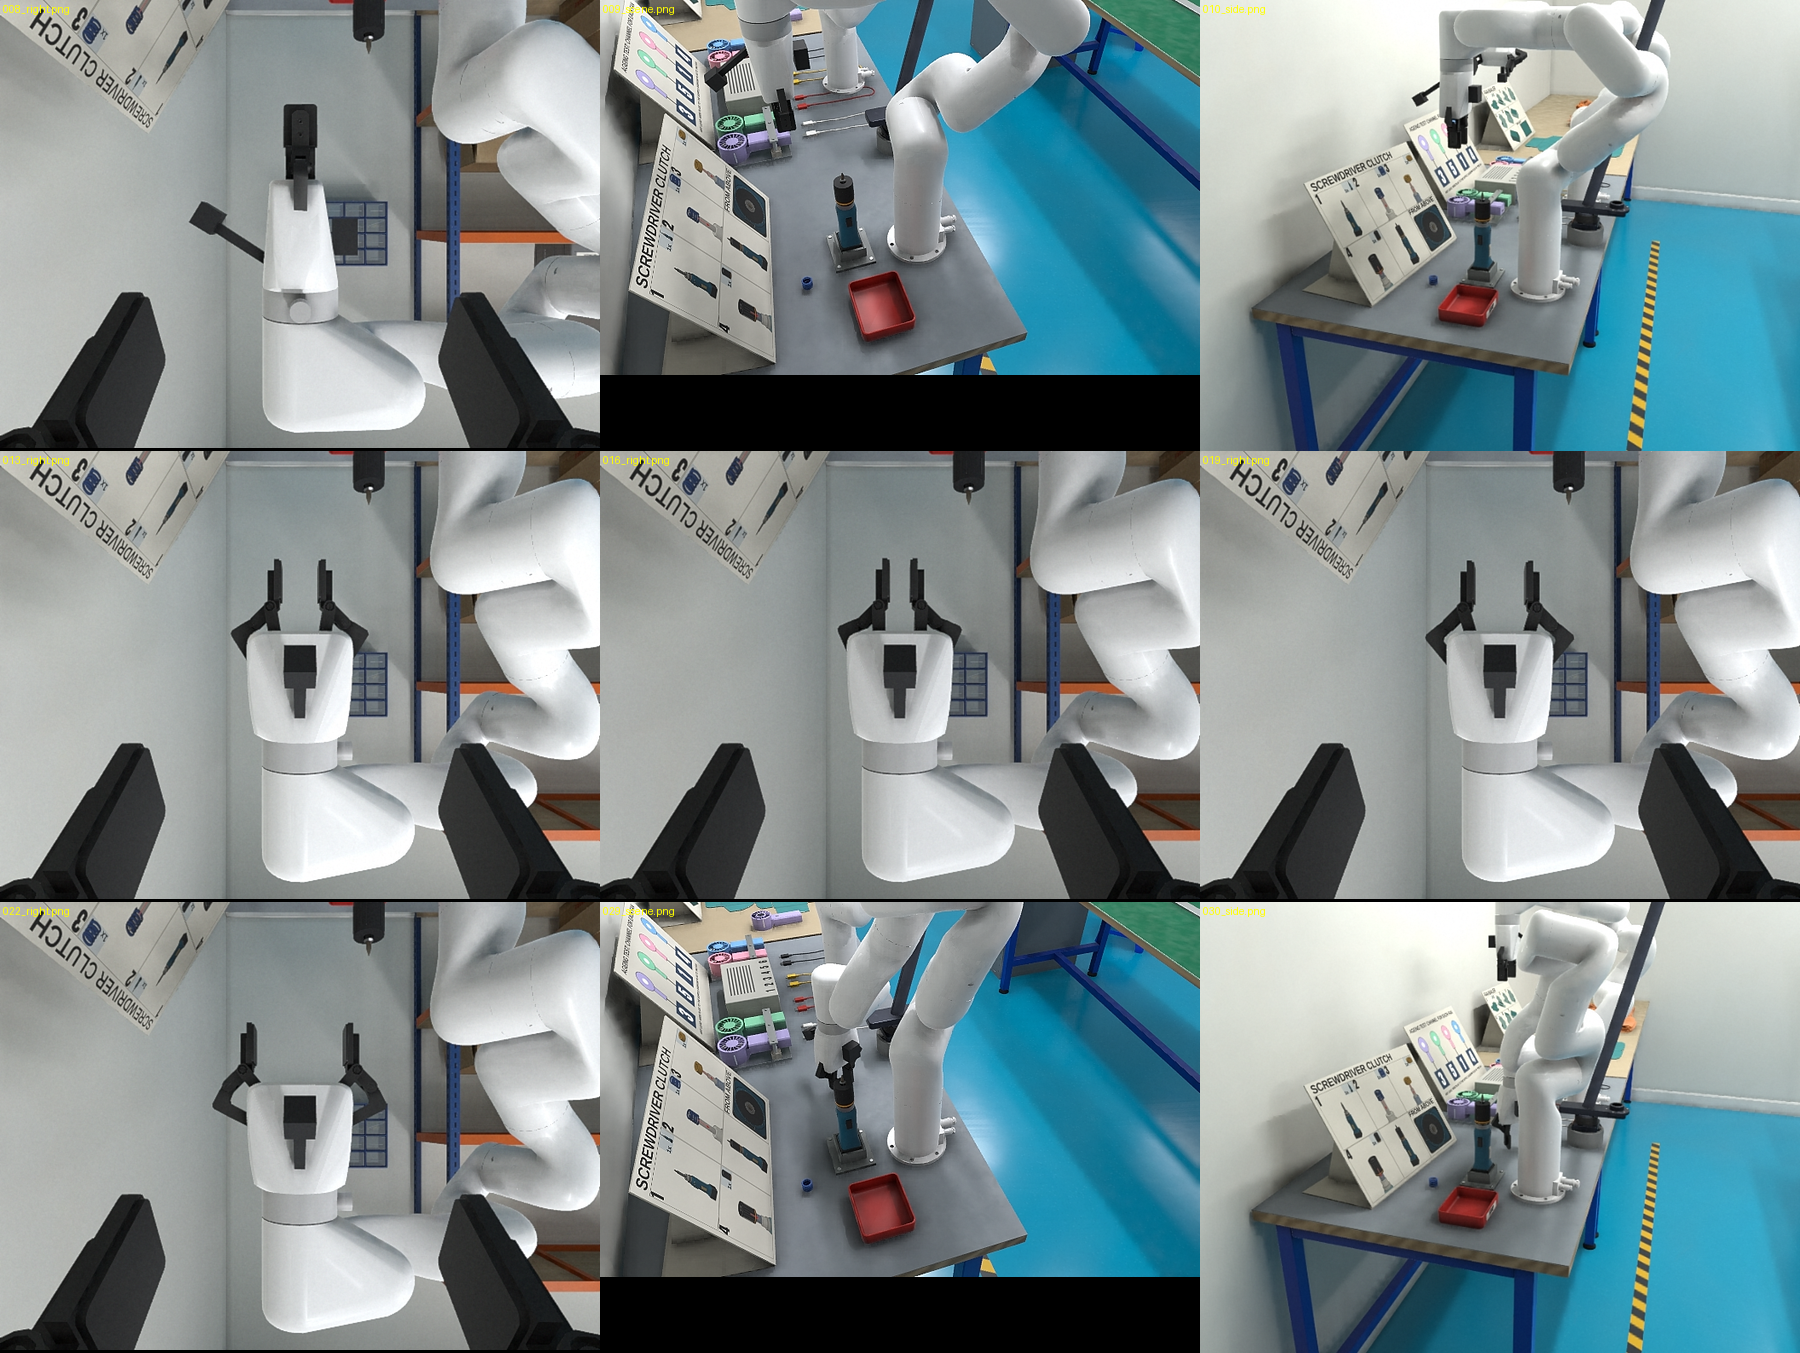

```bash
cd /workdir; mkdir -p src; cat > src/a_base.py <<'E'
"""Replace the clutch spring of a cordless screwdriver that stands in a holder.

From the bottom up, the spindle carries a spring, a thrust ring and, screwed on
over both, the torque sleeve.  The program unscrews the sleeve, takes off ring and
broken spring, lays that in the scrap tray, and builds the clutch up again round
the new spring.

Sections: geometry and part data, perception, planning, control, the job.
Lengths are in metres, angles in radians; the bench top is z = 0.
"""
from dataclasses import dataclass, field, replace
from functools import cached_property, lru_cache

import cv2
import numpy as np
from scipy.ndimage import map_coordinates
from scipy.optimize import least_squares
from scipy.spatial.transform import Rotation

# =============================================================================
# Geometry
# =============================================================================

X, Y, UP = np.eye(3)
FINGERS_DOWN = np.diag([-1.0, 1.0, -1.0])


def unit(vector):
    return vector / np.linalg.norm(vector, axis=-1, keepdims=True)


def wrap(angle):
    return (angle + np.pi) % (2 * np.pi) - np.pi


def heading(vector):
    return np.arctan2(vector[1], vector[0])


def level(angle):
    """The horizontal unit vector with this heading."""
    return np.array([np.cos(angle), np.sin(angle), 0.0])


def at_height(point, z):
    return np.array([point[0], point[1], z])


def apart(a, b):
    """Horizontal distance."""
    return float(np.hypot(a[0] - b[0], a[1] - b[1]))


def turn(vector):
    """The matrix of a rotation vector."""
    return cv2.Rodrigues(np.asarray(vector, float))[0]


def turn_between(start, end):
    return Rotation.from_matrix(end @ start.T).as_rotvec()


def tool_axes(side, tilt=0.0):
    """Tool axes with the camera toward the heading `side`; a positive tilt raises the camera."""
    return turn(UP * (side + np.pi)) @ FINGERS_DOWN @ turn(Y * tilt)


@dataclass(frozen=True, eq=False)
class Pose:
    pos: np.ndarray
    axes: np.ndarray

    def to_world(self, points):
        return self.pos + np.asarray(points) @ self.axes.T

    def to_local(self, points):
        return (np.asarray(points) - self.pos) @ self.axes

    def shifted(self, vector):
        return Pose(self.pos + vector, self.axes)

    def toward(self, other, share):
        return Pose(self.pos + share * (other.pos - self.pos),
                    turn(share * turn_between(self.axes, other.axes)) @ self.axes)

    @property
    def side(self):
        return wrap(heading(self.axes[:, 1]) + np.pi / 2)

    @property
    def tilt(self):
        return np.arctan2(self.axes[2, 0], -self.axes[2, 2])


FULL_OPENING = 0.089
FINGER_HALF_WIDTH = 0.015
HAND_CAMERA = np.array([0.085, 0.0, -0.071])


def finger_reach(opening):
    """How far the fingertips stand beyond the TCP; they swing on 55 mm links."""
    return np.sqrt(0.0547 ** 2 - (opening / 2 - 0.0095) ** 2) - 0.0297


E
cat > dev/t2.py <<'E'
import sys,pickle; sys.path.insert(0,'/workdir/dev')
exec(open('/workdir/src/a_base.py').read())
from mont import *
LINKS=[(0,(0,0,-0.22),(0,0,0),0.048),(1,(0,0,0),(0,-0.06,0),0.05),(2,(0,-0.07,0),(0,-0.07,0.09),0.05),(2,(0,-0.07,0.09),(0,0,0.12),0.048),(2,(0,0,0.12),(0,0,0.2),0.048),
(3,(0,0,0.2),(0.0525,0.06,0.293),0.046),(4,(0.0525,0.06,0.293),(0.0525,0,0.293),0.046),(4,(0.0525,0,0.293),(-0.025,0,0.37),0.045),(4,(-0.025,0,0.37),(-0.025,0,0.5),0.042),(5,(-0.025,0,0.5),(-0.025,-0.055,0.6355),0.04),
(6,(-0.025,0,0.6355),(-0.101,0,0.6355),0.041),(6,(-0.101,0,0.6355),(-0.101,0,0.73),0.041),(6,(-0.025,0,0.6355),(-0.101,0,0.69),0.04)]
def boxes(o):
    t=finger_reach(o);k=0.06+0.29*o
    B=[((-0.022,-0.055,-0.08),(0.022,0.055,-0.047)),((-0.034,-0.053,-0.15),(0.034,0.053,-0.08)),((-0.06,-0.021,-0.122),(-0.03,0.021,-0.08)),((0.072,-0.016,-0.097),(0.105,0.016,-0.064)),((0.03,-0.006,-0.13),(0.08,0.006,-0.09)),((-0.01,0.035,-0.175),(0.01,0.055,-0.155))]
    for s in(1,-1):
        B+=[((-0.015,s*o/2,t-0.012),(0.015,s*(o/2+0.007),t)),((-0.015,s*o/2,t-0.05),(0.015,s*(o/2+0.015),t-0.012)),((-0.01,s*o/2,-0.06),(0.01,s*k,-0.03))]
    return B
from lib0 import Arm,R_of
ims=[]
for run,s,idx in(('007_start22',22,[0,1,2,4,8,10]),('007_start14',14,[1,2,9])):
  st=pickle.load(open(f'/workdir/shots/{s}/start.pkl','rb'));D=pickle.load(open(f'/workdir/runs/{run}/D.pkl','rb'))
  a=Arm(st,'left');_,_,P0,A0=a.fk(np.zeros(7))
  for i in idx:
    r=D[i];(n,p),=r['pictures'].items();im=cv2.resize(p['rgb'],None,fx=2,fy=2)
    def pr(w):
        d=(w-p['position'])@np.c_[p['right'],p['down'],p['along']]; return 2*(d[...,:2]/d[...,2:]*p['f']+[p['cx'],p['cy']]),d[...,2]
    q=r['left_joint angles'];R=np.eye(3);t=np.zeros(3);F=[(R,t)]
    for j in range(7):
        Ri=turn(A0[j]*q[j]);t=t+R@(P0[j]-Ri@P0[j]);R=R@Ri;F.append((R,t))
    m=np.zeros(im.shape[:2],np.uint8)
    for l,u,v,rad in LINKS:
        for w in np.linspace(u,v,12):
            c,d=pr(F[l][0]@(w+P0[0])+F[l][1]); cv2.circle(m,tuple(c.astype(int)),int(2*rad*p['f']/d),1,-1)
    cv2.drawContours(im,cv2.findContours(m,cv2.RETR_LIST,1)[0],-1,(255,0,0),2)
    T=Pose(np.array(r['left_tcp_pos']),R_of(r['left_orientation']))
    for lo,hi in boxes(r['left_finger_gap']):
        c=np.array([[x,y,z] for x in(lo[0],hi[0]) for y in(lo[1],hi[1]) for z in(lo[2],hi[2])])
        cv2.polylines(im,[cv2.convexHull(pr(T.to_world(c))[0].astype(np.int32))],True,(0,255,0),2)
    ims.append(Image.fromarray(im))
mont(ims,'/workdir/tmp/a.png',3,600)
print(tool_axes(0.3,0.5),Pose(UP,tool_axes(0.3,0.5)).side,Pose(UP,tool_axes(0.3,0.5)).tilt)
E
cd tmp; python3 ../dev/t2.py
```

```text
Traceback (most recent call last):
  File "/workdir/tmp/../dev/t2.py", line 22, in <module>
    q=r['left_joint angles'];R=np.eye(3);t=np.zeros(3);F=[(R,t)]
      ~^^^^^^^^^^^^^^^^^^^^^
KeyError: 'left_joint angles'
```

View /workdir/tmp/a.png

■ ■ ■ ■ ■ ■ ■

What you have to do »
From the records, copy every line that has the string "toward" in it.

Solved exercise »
    """Tool axes with the camera toward the heading `side`; a positive tilt raises the camera."""
    def toward(self, other, share):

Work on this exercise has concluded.